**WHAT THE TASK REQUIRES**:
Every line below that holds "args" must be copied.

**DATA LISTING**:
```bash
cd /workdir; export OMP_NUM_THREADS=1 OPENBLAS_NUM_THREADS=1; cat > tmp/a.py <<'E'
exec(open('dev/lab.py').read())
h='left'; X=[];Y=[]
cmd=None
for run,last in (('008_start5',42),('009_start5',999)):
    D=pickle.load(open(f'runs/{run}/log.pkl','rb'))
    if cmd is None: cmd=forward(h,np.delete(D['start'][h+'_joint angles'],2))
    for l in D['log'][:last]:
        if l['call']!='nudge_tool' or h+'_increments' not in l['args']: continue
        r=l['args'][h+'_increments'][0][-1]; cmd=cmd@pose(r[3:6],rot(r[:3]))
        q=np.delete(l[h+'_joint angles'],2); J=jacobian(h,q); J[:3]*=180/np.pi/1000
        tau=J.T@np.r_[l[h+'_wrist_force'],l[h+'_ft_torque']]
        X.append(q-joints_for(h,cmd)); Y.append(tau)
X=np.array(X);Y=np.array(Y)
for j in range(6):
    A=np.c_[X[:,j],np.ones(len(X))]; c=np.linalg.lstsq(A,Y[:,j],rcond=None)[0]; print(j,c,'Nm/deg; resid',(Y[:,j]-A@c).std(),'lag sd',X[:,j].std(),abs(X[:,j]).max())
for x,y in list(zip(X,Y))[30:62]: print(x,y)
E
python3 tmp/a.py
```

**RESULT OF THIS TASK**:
        if l['call']!='nudge_tool' or h+'_increments' not in l['args']: continue
        r=l['args'][h+'_increments'][0][-1]; cmd=cmd@pose(r[3:6],rot(r[:3]))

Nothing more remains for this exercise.